Erste Hilfe für kleine Notfälle

Die Johanniter bilden in ihrer Kindertagesstätte „Ersthelfer von morgen“ aus. Die jungen „Retter“ sind begeistert.

Hochdahl. Pascale steht vorm Spiegel und betrachtet seinen Unterarm. Er ist verletzt. „Ich bin vom Rad gefallen“, berichtet er stolz. Die weiße Mullbinde ist für ihn wie eine Trophäe. „Hat der Aurelio gut gemacht, oder?“ Seit Freitag ist der kleine Aurelio ein „Ersthelfer von Morgen“, kein richtiger Sanitäter. Und Pascale ist auch nicht wirklich verletzt. Seine Wunde ist ein dünner Filzstiftstrich.

Erste-Hilfe-Kurse sind ziemlich gewöhnlich. Spätestens als Fahrschüler absolviert jeder einmal einen solchen Kurs. Ungewöhnlich hingegen ist das Alter von Pascale und Aurelio. Die beiden sind sechs Jahre alt und gehen in die Johanniter-Kindertagesstätte an der Hildener Straße. Eine Woche lang haben sie in überschaubaren Einheiten täglich gelernt, wie man kleine Wunden versorgt und wo man ein Pflaster nicht anfasst.

„Wisst Ihr noch, wie dieses schwierige Wort heißt?“, fragt Erzieherin Daniela Tacken. „Kompresse“, antwortet eines der Kinder. „Ja, die gibt es auch. Ich meine aber steril und unsteril — sauber und unsauber heißt das.“

Tacken und ihre Kollegin Anita Molnar haben ein Seminar absolviert, in dem sie gelernt haben, wie man Erste Hilfe kindgerecht vermittelt. Wichtig ist: „Der Unterricht darf nicht zu realistisch sein“, sagt Tacken. Sonst würden die Kinder verschreckt werden. Ziel sei es, die Kinder für die Materialien zu sensibilisieren und ihnen zu vermitteln „ihr könnt auch schon was tun“. Tacken: „Die Kinder sollen keine Herzdruckmassage durchführen.“

In Rollenspielen wurden Situationen nachgestellt, in denen kein Erwachsener in der Nähe ist, der helfen kann. Einen Notruf durften die Kinder in der Leitstelle der Johanniter simulieren. Viele Erwachsene haben Hemmungen, wenn es um die Erstversorgung geht. Indem man schon Kleinkinder schult, hofft man eine gewisse Selbstverständlichkeit zu erzeugen. Noch jünger sollten die Kinder allerdings nicht sein. „Sie haben jetzt ein Alter, in dem sie sich die gelernten Dinge schon gut merken können.“ Nach den Sommerferien wechseln die Kinder der Gruppe in die Grundschule.

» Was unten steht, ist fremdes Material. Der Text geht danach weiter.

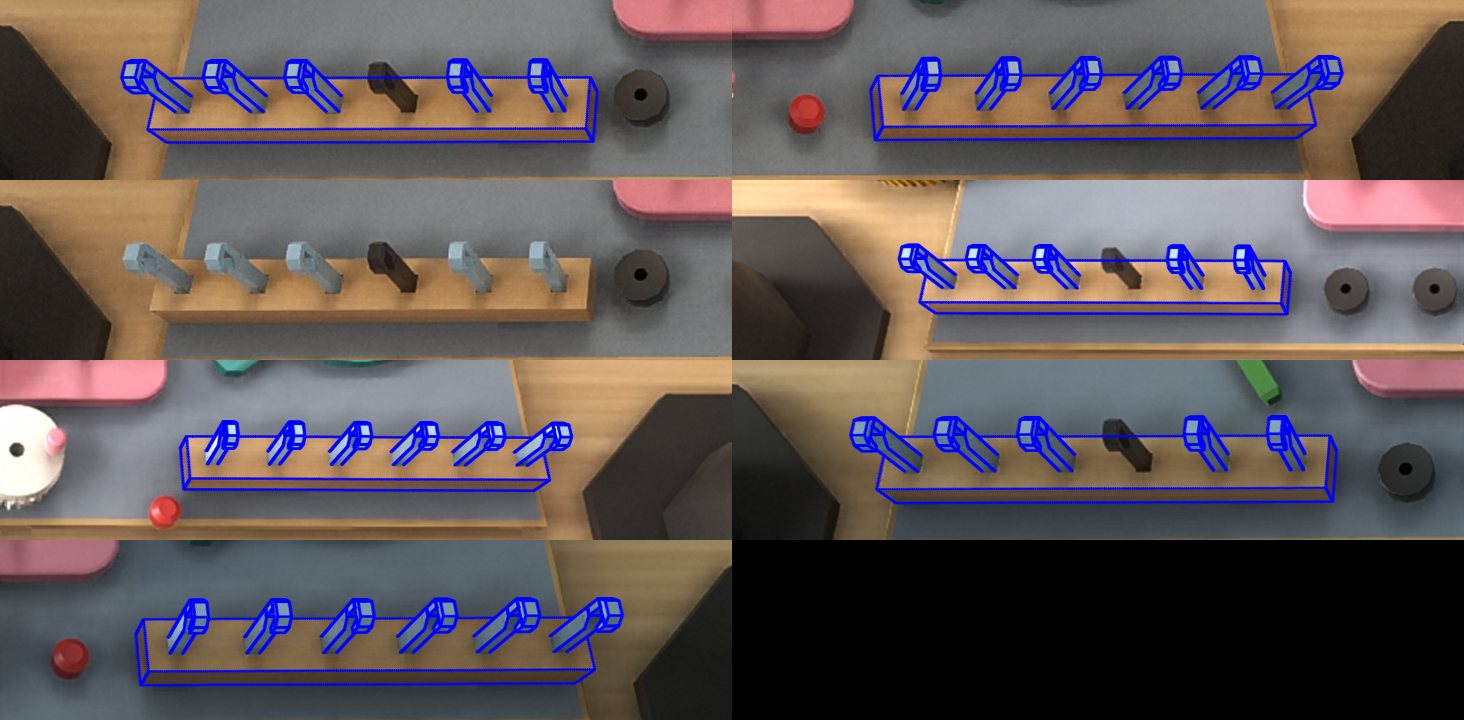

Carla (5) erzählt, dass sie schon einmal ihre Mutter verbunden hat, „Aber nur mit einem Pflaster, nichts Schlimmes“. Ihre Freundin Lilli hat vor dem Kurs noch keine Wunde versorgt. Schnell zieht sie ihr rechtes Hosenbein hoch, um ihren Verband an der Wade zu präsentieren. Auffordernd guckt sie ihr Gegenüber an und verlangt nach einer Reaktion zu ihrer schlimmen „Verletzung“. Doch noch vor dem Mittagessen müssen alle Kinder wieder genesen sein. „Wenn Ihr Euch die Hände wascht, nehmt bitte die Verbände ab — nicht, dass Eure Eltern sich erschrecken.“ Jetzt erntet Rachel neidische Blicke, sie darf ihren besonders dramatisch aussehenden Kopfverband behalten — in der Pause ist sie gegen die Glastür des Turnraums gelaufen.